В десять часов вечера паровоз остановился на перроне Псковского вокзала. Тут же, через две площадки пустынных платформ, стоял состав из пяти вагонов, поблескивающий в свете фонарей темно-синим лаком, бронзовыми царскими вензелями и латунными поручнями. Все окна его ярко светились. У каждого тамбура маячили часовые, а к одному, из вагонов была приставлена устланная ковром лестница.
– О вашем приезде уведомлены, – встретил их главнокомандующий Северным фронтом генерал Рузский. – Прошу, господа! – Он показал перчаткой в сторону императорского поезда.
– Предварительно нам хотелось бы обсудить положение с вами, генерал, оттягивая неотвратимое, сказал Гучков.
– Государь уже ждет вас, – отрицательно качнул головой Рузский.
Им ничего не оставалось, как сразу же приступить к своей миссии, хотя оба они трепетали от мысли о предстоящем: они привезли проект составленного Родзянкой манифеста об отречении Николая II в пользу сына, цесаревича Алексея.
Вот и вагон-гостиная. Зеленый шелк по стенам. Канделябры. Мебель ампир. Ворсистый ковер. Высокомерный старик в свитском генеральском мундире – дряблые напудренные щеки, склеротические жилки, седой пушок на темени, министр двора и уделов граф Фредерикс, – провозглашает:
– Государь император сейчас соизволят выйти.
В ту же секунду распахивается противоположная дверь. В проеме ее появляется невысокий мужчина в серой черкеске с Георгиевским крестом над гозырями. Холодный взгляд. Расчесанная борода, подстриженные усы. Оригинал миллионно размноженного изображения – на картинах, литографиях, лубках, серебряных рублях, золотых империалах. Царь.
У Шульгина и Гучкова подкашиваются ноги.
Николай молча, жестом приглашает их к маленькому будуарному столу с гнутыми резными ножками.
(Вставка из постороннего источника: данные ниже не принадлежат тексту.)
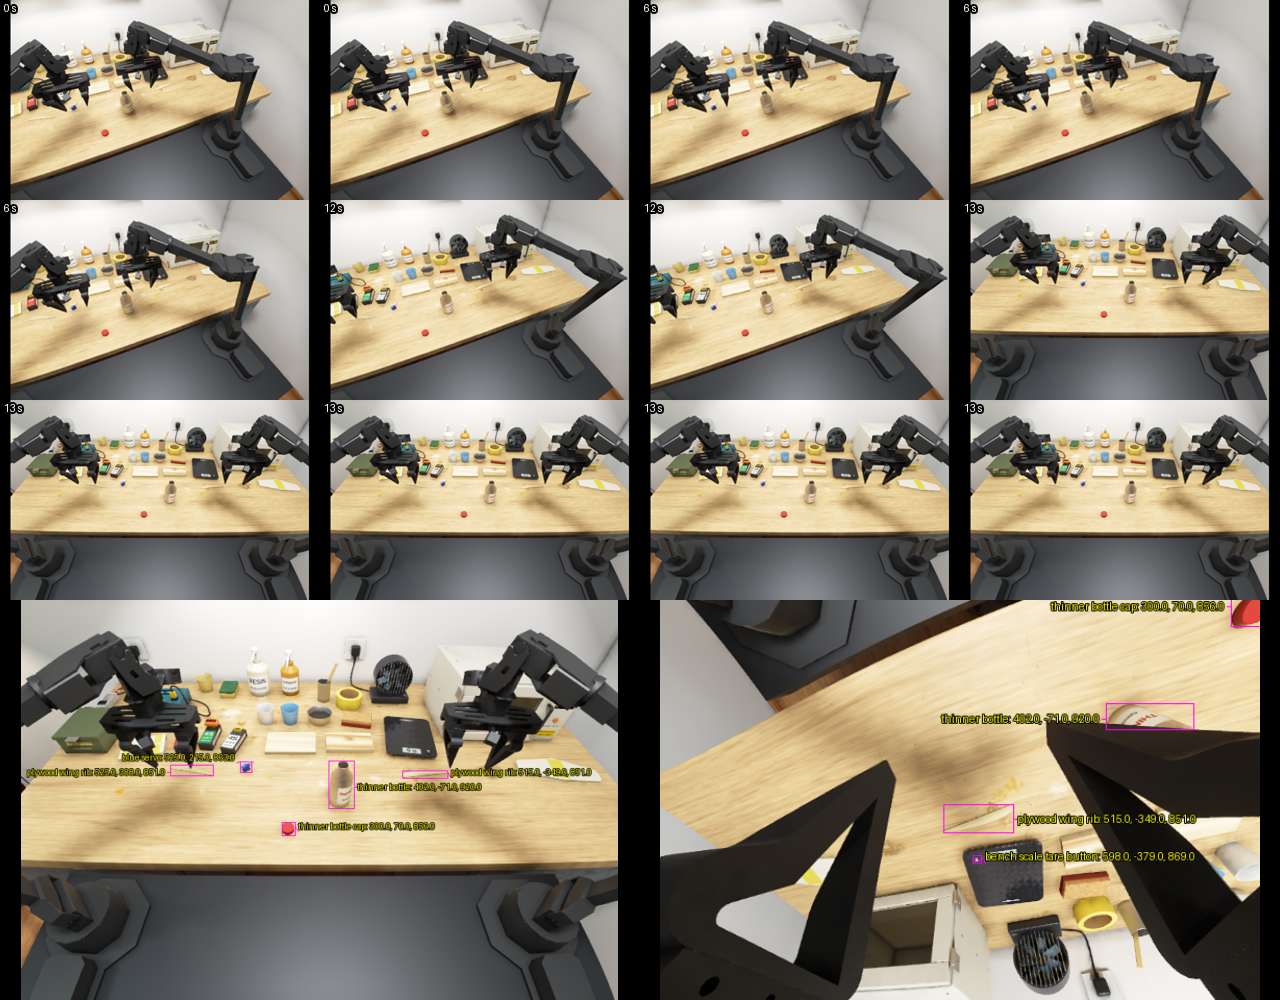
Первым за столик сел Николай. Рядом с ним – граф Фредерикс, затем генерал-адъютант Рузский и начальник военно-походной канцелярии генерал-майор Нарышкин.
Гучкову и Шульгину указали на стулья у стены. Будто за столиком воссел трибунал, а они подсудимые. Оба опустились на пружинящие сиденья. Но Гучков тут же встал:
– Ваше величество! Мы приехали, чтобы доложить о том, что произошло за эти дни в Петрограде и вместе с тем посоветоваться о тех мерах, которые могли бы спасти положение...
Всю дорогу они готовились к исполнению возложенного поручения. Решили начать издалека. Теперь Гучков нарочито обстоятельно и подробно живописал картины восстания и те опасности, которые угрожают России, если пожар перекинется на фронты.
Наконец, будто очертя голову бросился в омут:
– Спасти Россию, спасти монархический принцип, спасти династию можно! Если вы, ваше величество, объявите, что передаете свою власть вашему маленькому сыну, если вы передадите регентство великому князю Михаилу Александровичу и если от вашего имени или от имени регента будет поручено образовать новое правительство... Вот что нам, мне и Шульгину, было поручено вам передать.